At a field hearing in Grand Forks this morning, Sen. Byron Dorgan, D-N.D., criticized the Pentagon and the FAA for moving too slowly. 

"There's no excuse for them not meeting time lines to find a way to make certain that where you have decided to locate unmanned aerial vehicles, you've also created the opportunity for training for the [unmanned aerial vehicles] and their crews," Dorgan said.

Brigadier General Leon Rice said demand for what the military calls remotely-piloted aircraft is outpacing the ability to train crews. 

"Really our limiting factor now is the training airspace for the crews themselves," Rice said. "We have six RPA platforms, Predators, in the state right now in boxes, waiting to be opened up and put into the sky."

UAS hearing
FAA Chief Operating Officer Hank Krakowski, second from left, told a Senate Commerce, Science and Transportation Committee hearing in Grand Forks on Monday, September 13, 2010 that the FAA must move carefully in allowing unmanned aircraft to fly in the national airspace.
MPR Photo/Dan Gunderson

Unmanned aircraft can't be flown in the U.S. except in cases where the FAA approves a conditional waiver. The military said a waiver won't meet their training needs. They want a piece of sky set aside for unmanned aircraft.
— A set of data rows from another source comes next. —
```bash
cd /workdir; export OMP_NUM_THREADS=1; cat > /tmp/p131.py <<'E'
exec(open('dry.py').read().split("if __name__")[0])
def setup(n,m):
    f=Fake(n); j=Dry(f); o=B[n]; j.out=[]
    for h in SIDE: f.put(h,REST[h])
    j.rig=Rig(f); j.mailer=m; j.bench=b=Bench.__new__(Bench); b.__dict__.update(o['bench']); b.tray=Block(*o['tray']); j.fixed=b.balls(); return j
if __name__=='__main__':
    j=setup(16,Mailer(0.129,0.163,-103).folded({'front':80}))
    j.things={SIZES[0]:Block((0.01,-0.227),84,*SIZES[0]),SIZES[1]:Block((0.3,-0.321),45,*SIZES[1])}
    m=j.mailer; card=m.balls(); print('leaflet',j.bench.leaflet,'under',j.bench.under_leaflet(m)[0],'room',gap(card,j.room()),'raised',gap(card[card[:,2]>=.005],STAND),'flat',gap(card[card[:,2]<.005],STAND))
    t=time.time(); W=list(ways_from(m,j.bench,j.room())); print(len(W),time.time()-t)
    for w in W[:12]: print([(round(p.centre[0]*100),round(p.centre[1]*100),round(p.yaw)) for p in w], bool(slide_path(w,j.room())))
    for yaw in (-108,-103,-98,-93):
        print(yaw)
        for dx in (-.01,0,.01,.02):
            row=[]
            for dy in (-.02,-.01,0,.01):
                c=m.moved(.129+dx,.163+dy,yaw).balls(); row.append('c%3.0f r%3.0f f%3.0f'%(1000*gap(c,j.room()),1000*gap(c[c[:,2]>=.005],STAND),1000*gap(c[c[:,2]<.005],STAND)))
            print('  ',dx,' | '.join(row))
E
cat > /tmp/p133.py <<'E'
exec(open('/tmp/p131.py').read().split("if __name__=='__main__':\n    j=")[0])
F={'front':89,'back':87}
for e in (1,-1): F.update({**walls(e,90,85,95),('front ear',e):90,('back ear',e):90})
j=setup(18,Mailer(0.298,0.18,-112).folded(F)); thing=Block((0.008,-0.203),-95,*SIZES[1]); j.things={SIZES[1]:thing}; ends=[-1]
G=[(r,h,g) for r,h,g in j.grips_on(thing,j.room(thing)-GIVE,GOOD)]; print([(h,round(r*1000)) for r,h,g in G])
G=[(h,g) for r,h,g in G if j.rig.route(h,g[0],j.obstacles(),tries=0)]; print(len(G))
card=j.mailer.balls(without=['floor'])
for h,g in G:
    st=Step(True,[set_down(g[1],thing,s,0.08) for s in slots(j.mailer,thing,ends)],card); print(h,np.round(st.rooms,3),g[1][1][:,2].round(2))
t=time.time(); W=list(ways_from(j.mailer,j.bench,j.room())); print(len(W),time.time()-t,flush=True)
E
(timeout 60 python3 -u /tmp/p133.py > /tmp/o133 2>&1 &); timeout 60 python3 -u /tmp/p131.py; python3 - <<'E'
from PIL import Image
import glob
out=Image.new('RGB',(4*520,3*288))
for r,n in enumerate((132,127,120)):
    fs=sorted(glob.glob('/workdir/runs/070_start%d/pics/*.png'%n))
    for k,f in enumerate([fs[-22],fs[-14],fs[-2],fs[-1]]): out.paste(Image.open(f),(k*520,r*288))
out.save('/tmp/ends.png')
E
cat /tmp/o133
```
Major General Marke Gibson said the military knows how to safely fly unmanned craft with manned aircraft. He points to Afghanistan as an example. 

"The operations at Kandahar on an annual basis approximates Miami International [based on the number of traffic counts]," he said. "We move our unmanned systems in an out of that airfield without shutting it down, without any special segregation. They move like any other aircraft."

But the FAA isn't convinced. The FAA has concerns about the ability of unmanned craft to avoid collisions with civilian aircraft, said Hank Krakowski, head of the FAA's air traffic arm.

"You know, we have to do this deliberatively," he said. "These are unusual vehicles to enter in to the national airspace system; they were designed for typically the war theater."

Krakowski said the FAA needs support of the Airline Pilots Association and the general aviation industry before opening airspace to unmanned aircraft. 

Dorgan criticized both the FAA and the Pentagon for missing deadlines to provide promised reports on airspace to Congress.  

After the hearing, Dorgan called the questioning a way to light a fire under bureaucracies. He said they need to find a way to make sure the project moves forward quickly.

"To not do that is a terrible waste of taxpayers money, it diminishes our defense capability and just doesn't make any sense," he said.

National Guard crews in Fargo are currently flying unmanned aircraft in the Middle East. Within the next two years, the primary mission of the Grand Forks Air Base will be flying unmanned aircraft.